CATTLE HIGHLIGHTS: Cattle futures made a very nice recovery from yesterday's sell-off. The nearby Dec live cattle contract closed 75 cents higher to 119.77, Feb closed 1.02 higher to 122.57, and Apr closed 75 cents higher to 124.60. Jan feeders were up 82 cents to 146.20, and Mar feeders were up 97 cents to 144.30. Choice beef closed 1.71 higher to 212.67 and was up another 1.06 this morning to 213.73. If choice beef can hold these gains, this would be the highest close in a week. The strength over the past couple of days is adding to optimism that beef prices can hold firm as we head into the Christmas and New Year holidays.

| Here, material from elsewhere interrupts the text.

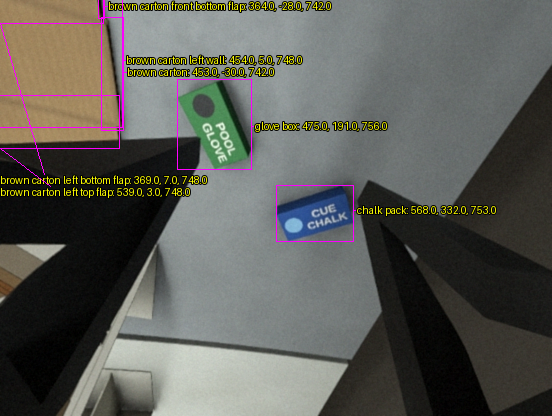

Warm and dry forecasts that dominated last week have since added significant amounts of moisture. If the 6-10 and 8-14 day forecasts materialize, weight gain will be difficult, which would be supportive. Early estimates for this week's Cattle on Feed report are as follows: Placements, 92%; marketings, 101%; on feed, 101%. Last week, the USDA moved the Cattle on Feed report from its previously scheduled release date of Friday, Dec 21 to Thursday, Dec 20. Though today's price action did not make bullish key reversals, the strength was impressive nonetheless. Prices traded lower early in the session, testing the 20-day moving average support level and then rebounding back above. Live cattle futures have so far not broken the upward channel support line started on 11/13, so the near term trend may be sideways to higher. Feeder markets jumped back above their 10 and 20-day moving average levels. Live cattle futures were able to close gaps from yesterday's session, while gaps created on feeder charts yesterday still remain open.

LEAN HOG HIGHLIGHTS: Hog futures showed significant weakness for the second session in a row today. The nearby Feb contract closed 1.17 lower to 62.65, Apr closed 1.15 lower to 67.82, and Jun closed 90 cents lower to 81.47. The CME lean hog index was down 4 cents to 55.13. Carcass cutouts were up 16 cents yesterday afternoon to 71.96 and were up 2.35 this morning to 74.31. Picnics and bellies led the way higher today with picnics up 4.50 to 58.80 and bellies up 8.72 to 131.95. Along with corn and soybeans, market rumors were abound today that China would soon begin to make substantial purchases of U.S. pork to alleviate future shortcomings due to African swine fever issues. However, the buying has not yet materialized. Without news of increasing flow of pork to China, the market is currently dealing with a larger than normal premium to cash during a period of increasing pork supply. The USDA moved this week's Hogs and Pigs report from Friday 12/21 to Thursday 12/20, and traders are expecting a 2.7% increase in the U.S. hog herd between 9/1 and 12/1. Feb futures made their lowest close today since 11/14 and fell through their 100 and 200-day moving averages for the first time since 11/14. The Apr contract was able to hold onto its 200-day moving average support. Technical indicators are beginning to read oversold, but if pressure continues, then stagnant longs may exit quickly and open up more downside.